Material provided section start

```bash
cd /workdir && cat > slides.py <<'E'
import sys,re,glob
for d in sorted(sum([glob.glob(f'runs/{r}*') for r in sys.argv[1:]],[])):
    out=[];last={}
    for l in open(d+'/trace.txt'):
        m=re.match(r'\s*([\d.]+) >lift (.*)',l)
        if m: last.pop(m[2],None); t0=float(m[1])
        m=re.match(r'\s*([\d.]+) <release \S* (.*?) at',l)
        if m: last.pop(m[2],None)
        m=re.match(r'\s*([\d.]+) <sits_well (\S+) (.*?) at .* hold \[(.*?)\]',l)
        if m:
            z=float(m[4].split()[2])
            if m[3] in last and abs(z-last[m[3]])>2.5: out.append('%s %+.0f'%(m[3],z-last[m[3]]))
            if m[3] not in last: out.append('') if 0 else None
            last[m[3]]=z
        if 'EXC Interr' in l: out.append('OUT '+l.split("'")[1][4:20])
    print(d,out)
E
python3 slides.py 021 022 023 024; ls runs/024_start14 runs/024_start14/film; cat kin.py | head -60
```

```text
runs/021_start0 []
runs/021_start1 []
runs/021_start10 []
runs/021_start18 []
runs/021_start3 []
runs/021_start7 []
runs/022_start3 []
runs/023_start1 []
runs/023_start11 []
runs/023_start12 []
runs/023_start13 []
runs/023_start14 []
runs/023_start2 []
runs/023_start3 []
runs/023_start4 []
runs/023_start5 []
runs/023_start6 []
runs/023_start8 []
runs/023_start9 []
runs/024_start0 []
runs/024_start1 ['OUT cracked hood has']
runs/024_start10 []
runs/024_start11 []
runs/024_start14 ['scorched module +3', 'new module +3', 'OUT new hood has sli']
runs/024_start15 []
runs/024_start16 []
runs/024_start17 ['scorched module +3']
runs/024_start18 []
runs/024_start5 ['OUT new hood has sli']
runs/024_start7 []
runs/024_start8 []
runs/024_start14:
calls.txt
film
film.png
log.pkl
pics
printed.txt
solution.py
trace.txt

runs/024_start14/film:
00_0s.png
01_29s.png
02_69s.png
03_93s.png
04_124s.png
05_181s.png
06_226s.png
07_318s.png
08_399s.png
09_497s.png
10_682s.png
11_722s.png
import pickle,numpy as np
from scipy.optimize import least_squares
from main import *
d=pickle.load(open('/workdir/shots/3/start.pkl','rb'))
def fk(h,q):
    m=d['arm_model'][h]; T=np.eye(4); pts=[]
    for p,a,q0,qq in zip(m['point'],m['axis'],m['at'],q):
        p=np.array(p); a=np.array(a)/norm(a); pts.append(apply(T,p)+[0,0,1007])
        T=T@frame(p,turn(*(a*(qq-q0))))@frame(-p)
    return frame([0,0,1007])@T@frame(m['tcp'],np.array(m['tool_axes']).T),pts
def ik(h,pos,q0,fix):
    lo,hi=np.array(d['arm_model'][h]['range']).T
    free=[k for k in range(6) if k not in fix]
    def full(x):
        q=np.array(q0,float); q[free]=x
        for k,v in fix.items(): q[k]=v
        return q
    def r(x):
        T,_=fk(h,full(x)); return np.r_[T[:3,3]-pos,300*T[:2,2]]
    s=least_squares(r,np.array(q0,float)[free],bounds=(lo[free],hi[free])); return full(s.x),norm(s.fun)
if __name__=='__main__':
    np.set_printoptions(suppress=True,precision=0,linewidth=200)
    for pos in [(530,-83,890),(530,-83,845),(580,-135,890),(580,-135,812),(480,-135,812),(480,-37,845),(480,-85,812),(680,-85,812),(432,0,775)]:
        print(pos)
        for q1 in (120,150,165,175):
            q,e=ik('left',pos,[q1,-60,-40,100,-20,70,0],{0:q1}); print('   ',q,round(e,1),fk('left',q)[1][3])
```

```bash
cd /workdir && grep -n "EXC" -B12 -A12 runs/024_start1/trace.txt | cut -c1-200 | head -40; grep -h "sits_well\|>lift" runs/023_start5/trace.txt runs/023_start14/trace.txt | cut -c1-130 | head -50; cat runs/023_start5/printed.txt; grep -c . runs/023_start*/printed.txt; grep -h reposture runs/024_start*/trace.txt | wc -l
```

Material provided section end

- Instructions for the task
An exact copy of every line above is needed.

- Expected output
```bash
cd /workdir && cat > slides.py <<'E'
import sys,re,glob
for d in sorted(sum([glob.glob(f'runs/{r}*') for r in sys.argv[1:]],[])):
    out=[];last={}
    for l in open(d+'/trace.txt'):
        m=re.match(r'\s*([\d.]+) >lift (.*)',l)
        if m: last.pop(m[2],None); t0=float(m[1])
        m=re.match(r'\s*([\d.]+) <release \S* (.*?) at',l)
        if m: last.pop(m[2],None)
        m=re.match(r'\s*([\d.]+) <sits_well (\S+) (.*?) at .* hold \[(.*?)\]',l)
        if m:
            z=float(m[4].split()[2])
            if m[3] in last and abs(z-last[m[3]])>2.5: out.append('%s %+.0f'%(m[3],z-last[m[3]]))
            if m[3] not in last: out.append('') if 0 else None
            last[m[3]]=z
        if 'EXC Interr' in l: out.append('OUT '+l.split("'")[1][4:20])
    print(d,out)
E
python3 slides.py 021 022 023 024; ls runs/024_start14 runs/024_start14/film; cat kin.py | head -60
```

```text
runs/021_start0 []
runs/021_start1 []
runs/021_start10 []
runs/021_start18 []
runs/021_start3 []
runs/021_start7 []
runs/022_start3 []
runs/023_start1 []
runs/023_start11 []
runs/023_start12 []
runs/023_start13 []
runs/023_start14 []
runs/023_start2 []
runs/023_start3 []
runs/023_start4 []
runs/023_start5 []
runs/023_start6 []
runs/023_start8 []
runs/023_start9 []
runs/024_start0 []
runs/024_start1 ['OUT cracked hood has']
runs/024_start10 []
runs/024_start11 []
runs/024_start14 ['scorched module +3', 'new module +3', 'OUT new hood has sli']
runs/024_start15 []
runs/024_start16 []
runs/024_start17 ['scorched module +3']
runs/024_start18 []
runs/024_start5 ['OUT new hood has sli']
runs/024_start7 []
runs/024_start8 []
runs/024_start14:
calls.txt
film
film.png
log.pkl
pics
printed.txt
solution.py
trace.txt

runs/024_start14/film:
00_0s.png
01_29s.png
02_69s.png
03_93s.png
04_124s.png
05_181s.png
06_226s.png
07_318s.png
08_399s.png
09_497s.png
10_682s.png
11_722s.png
import pickle,numpy as np
from scipy.optimize import least_squares
from main import *
d=pickle.load(open('/workdir/shots/3/start.pkl','rb'))
def fk(h,q):
    m=d['arm_model'][h]; T=np.eye(4); pts=[]
    for p,a,q0,qq in zip(m['point'],m['axis'],m['at'],q):
        p=np.array(p); a=np.array(a)/norm(a); pts.append(apply(T,p)+[0,0,1007])
        T=T@frame(p,turn(*(a*(qq-q0))))@frame(-p)
    return frame([0,0,1007])@T@frame(m['tcp'],np.array(m['tool_axes']).T),pts
def ik(h,pos,q0,fix):
    lo,hi=np.array(d['arm_model'][h]['range']).T
    free=[k for k in range(6) if k not in fix]
    def full(x):
        q=np.array(q0,float); q[free]=x
        for k,v in fix.items(): q[k]=v
        return q
    def r(x):
        T,_=fk(h,full(x)); return np.r_[T[:3,3]-pos,300*T[:2,2]]
    s=least_squares(r,np.array(q0,float)[free],bounds=(lo[free],hi[free])); return full(s.x),norm(s.fun)
if __name__=='__main__':
    np.set_printoptions(suppress=True,precision=0,linewidth=200)
    for pos in [(530,-83,890),(530,-83,845),(580,-135,890),(580,-135,812),(480,-135,812),(480,-37,845),(480,-85,812),(680,-85,812),(432,0,775)]:
        print(pos)
        for q1 in (120,150,165,175):
            q,e=ik('left',pos,[q1,-60,-40,100,-20,70,0],{0:q1}); print('   ',q,round(e,1),fk('left',q)[1][3])
```

```bash
cd /workdir && grep -n "EXC" -B12 -A12 runs/024_start1/trace.txt | cut -c1-200 | head -40; grep -h "sits_well\|>lift" runs/023_start5/trace.txt runs/023_start14/trace.txt | cut -c1-130 | head -50; cat runs/023_start5/printed.txt; grep -c . runs/023_start*/printed.txt; grep -h reposture runs/024_start*/trace.txt | wc -l
```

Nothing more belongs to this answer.